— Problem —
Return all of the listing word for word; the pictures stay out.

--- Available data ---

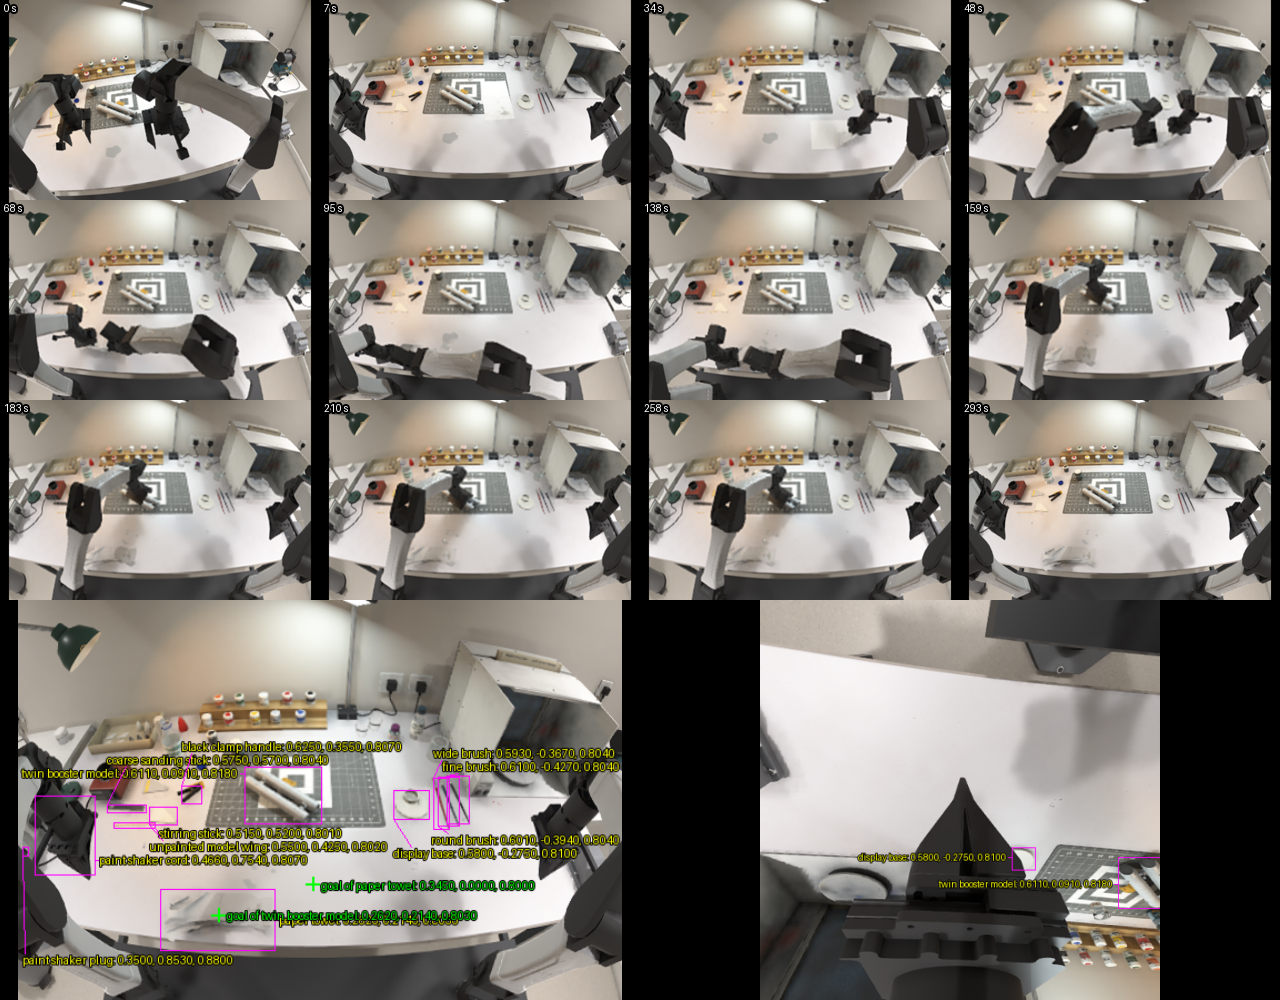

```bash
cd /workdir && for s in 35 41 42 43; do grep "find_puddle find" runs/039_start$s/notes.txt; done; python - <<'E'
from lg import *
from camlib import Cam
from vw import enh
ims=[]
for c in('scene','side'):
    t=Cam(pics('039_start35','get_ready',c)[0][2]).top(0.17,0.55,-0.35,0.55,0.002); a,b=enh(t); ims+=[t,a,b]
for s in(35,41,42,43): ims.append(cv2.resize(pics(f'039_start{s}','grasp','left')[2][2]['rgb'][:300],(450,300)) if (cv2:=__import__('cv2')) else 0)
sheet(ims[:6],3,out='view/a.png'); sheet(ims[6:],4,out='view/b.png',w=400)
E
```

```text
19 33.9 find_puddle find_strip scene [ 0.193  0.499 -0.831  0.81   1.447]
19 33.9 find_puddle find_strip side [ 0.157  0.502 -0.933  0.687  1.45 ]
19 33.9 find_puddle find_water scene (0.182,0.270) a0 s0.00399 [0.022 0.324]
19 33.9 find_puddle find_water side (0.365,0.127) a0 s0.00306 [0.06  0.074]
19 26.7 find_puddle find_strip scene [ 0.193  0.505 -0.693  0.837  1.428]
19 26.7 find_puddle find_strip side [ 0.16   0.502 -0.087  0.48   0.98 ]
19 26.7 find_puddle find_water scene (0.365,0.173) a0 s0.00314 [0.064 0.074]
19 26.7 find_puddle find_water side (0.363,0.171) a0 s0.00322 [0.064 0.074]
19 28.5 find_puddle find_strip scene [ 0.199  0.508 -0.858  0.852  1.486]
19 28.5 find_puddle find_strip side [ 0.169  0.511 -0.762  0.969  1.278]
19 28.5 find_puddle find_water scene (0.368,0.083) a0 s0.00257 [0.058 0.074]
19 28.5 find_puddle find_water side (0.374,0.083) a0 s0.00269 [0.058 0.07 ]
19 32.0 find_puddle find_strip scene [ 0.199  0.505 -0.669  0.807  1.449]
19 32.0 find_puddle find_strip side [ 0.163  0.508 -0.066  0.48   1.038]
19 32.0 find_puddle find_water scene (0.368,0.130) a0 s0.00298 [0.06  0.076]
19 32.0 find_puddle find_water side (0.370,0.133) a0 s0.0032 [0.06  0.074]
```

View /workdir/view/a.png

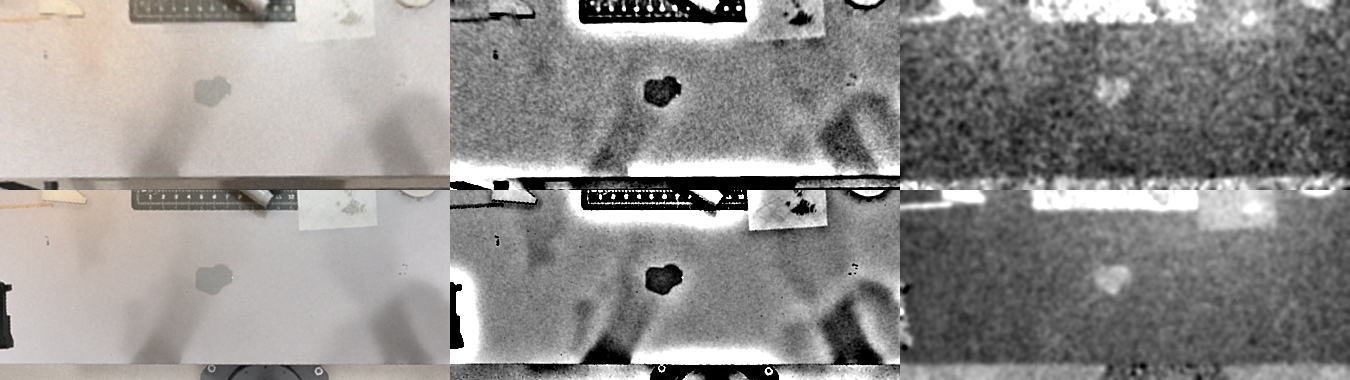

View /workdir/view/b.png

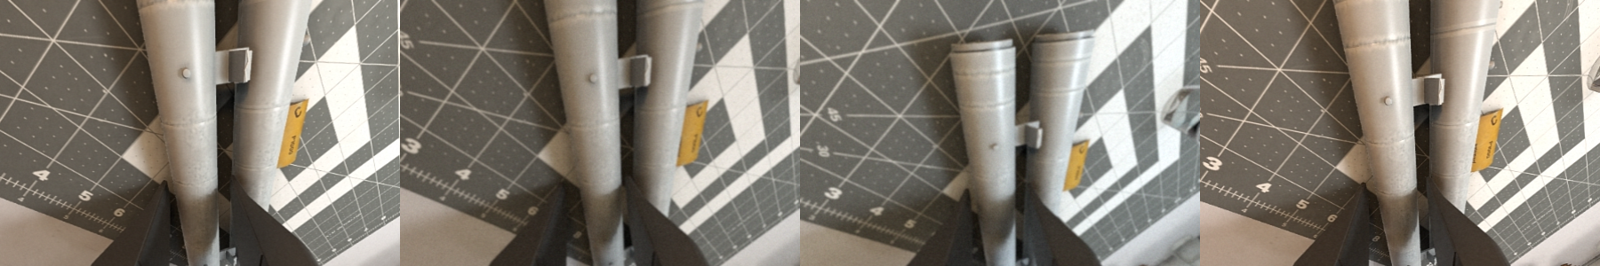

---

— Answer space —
```bash
cd /workdir && for s in 35 41 42 43; do grep "find_puddle find" runs/039_start$s/notes.txt; done; python - <<'E'
from lg import *
from camlib import Cam
from vw import enh
ims=[]
for c in('scene','side'):
    t=Cam(pics('039_start35','get_ready',c)[0][2]).top(0.17,0.55,-0.35,0.55,0.002); a,b=enh(t); ims+=[t,a,b]
for s in(35,41,42,43): ims.append(cv2.resize(pics(f'039_start{s}','grasp','left')[2][2]['rgb'][:300],(450,300)) if (cv2:=__import__('cv2')) else 0)
sheet(ims[:6],3,out='view/a.png'); sheet(ims[6:],4,out='view/b.png',w=400)
E
```

```text
19 33.9 find_puddle find_strip scene [ 0.193  0.499 -0.831  0.81   1.447]
19 33.9 find_puddle find_strip side [ 0.157  0.502 -0.933  0.687  1.45 ]
19 33.9 find_puddle find_water scene (0.182,0.270) a0 s0.00399 [0.022 0.324]
19 33.9 find_puddle find_water side (0.365,0.127) a0 s0.00306 [0.06  0.074]
19 26.7 find_puddle find_strip scene [ 0.193  0.505 -0.693  0.837  1.428]
19 26.7 find_puddle find_strip side [ 0.16   0.502 -0.087  0.48   0.98 ]
19 26.7 find_puddle find_water scene (0.365,0.173) a0 s0.00314 [0.064 0.074]
19 26.7 find_puddle find_water side (0.363,0.171) a0 s0.00322 [0.064 0.074]
19 28.5 find_puddle find_strip scene [ 0.199  0.508 -0.858  0.852  1.486]
19 28.5 find_puddle find_strip side [ 0.169  0.511 -0.762  0.969  1.278]
19 28.5 find_puddle find_water scene (0.368,0.083) a0 s0.00257 [0.058 0.074]
19 28.5 find_puddle find_water side (0.374,0.083) a0 s0.00269 [0.058 0.07 ]
19 32.0 find_puddle find_strip scene [ 0.199  0.505 -0.669  0.807  1.449]
19 32.0 find_puddle find_strip side [ 0.163  0.508 -0.066  0.48   1.038]
19 32.0 find_puddle find_water scene (0.368,0.130) a0 s0.00298 [0.06  0.076]
19 32.0 find_puddle find_water side (0.370,0.133) a0 s0.0032 [0.06  0.074]
```

View /workdir/view/a.png


View /workdir/view/b.png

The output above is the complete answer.